An Ap decision to reduce private healthcare services in order to strengthen the public healthcare system is criticised by the head of the Norwegian Nurses Association. Proving that not everyone in the trade union movement moves in step.
Not everyone in the trade union movement is equally satisfied with the many resolutions that were hammered out at the Labor party’s national meeting this weekend.
The harmony that obviously prevailed among the majority of meeting participants does not seem to extend very far beyond the party’s inner circles.
Criticism is now coming from the Norwegian Nurses’ Association, as the association’s leader has objections to the decision against private healthcare services.
NTB reports on the case, and quotes NRK.
The challenges with staffing in the health sector can and should be solved in other ways than giving veto rights against establishing private businesses, says Lill Sverresdatter Larsen to NRK.
The Labor Party’s national meeting advocated new rules to regulate private actors more strictly. The party will “put in place an approval scheme for the establishment of privately funded health services when such establishments impair necessary access to health personnel in the public health service”, it says.

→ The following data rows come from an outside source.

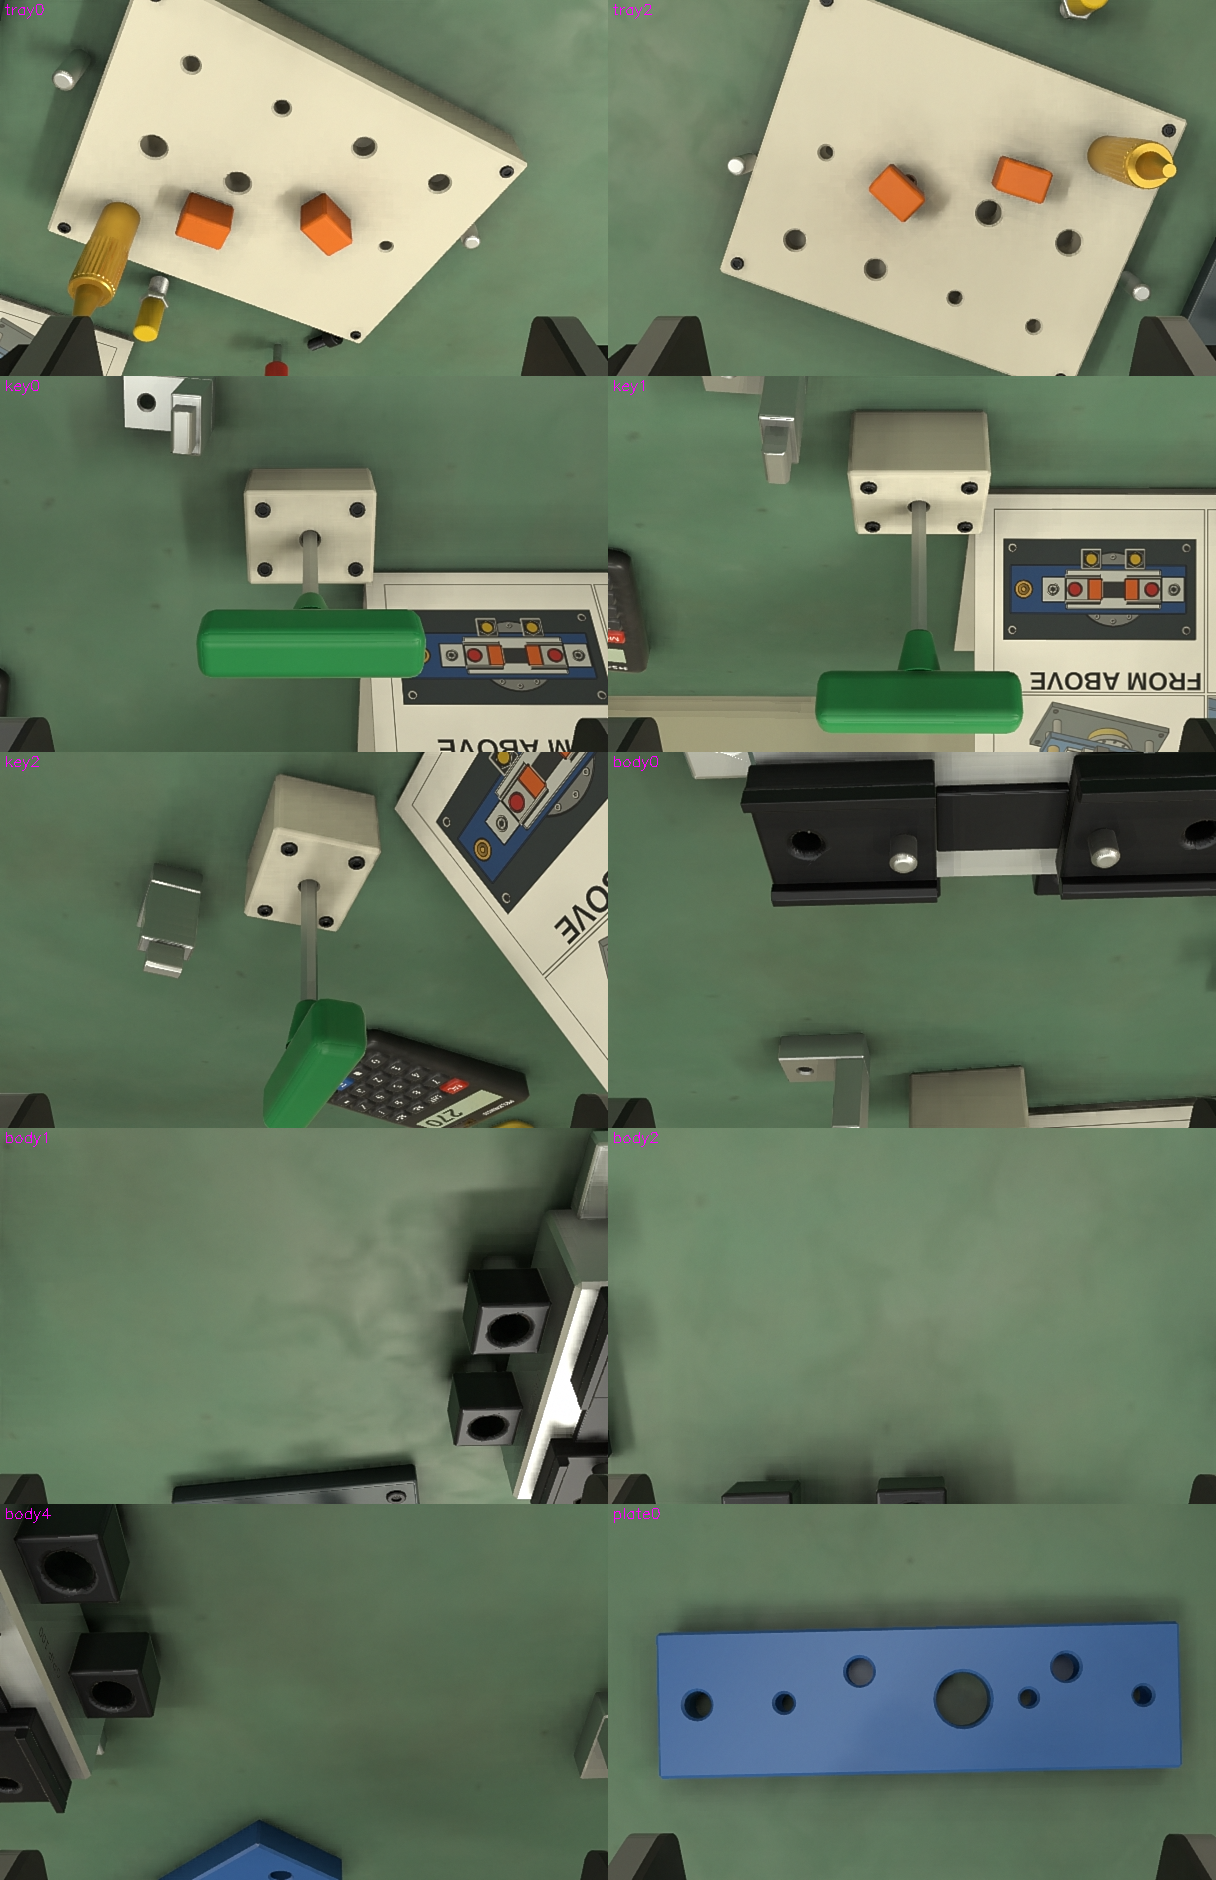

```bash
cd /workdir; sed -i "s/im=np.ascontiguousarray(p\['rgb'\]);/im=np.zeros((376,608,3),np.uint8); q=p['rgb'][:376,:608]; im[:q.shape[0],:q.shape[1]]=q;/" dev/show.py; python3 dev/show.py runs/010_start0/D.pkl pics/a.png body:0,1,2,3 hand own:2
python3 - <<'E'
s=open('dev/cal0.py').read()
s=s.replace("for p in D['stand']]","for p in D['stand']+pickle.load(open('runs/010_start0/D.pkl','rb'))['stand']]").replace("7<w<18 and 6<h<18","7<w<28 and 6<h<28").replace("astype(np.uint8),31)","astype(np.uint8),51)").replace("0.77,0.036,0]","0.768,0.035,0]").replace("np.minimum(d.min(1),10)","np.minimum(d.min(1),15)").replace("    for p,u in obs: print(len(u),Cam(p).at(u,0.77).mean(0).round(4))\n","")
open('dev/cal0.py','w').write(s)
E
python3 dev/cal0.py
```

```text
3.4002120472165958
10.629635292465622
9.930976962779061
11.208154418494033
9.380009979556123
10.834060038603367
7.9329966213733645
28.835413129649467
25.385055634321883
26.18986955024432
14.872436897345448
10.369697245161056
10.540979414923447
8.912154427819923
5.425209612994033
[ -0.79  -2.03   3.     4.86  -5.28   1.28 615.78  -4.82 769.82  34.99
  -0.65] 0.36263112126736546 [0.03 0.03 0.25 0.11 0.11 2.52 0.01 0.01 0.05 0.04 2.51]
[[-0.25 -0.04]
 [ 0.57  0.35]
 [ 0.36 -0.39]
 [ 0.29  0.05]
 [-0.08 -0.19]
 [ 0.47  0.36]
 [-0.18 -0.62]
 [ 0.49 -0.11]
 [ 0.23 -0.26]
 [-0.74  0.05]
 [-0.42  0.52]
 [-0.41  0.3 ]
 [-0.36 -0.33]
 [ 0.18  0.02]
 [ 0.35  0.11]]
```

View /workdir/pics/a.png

In practice, it will make it significantly more difficult to establish and run various private health services in this country. These are offers that many Norwegians today benefit from, not just the so-called rich, to whom the Labor Party has long aimed most of its patronage.
The purpose of the Ap decision shall be to ensure that the public hospitals have access to enough nurses, doctors and other health personnel.
The head of the Norwegian Nurses’ Association points out that according to Statistics Norway, 17,000 nurses work completely outside the health service. It is their jobs that Labor is now undermining.
That is the biggest problem, she believes.
The head of the Norwegian Nurses Association says she knows that private players offer salaries, working time arrangements and other benefits that are perceived to be more attractive than that offered in the public sector.
The answer is to offer sufficient wages in the public sector, believes the head of the nurses’ association.
But not many people believe that such public wage increases will be automatic.
In addition, some will argue that increased wages will not be enough, other factors are equally important explanations for why a large number of health personnel prefer to work elsewhere than in the public sector.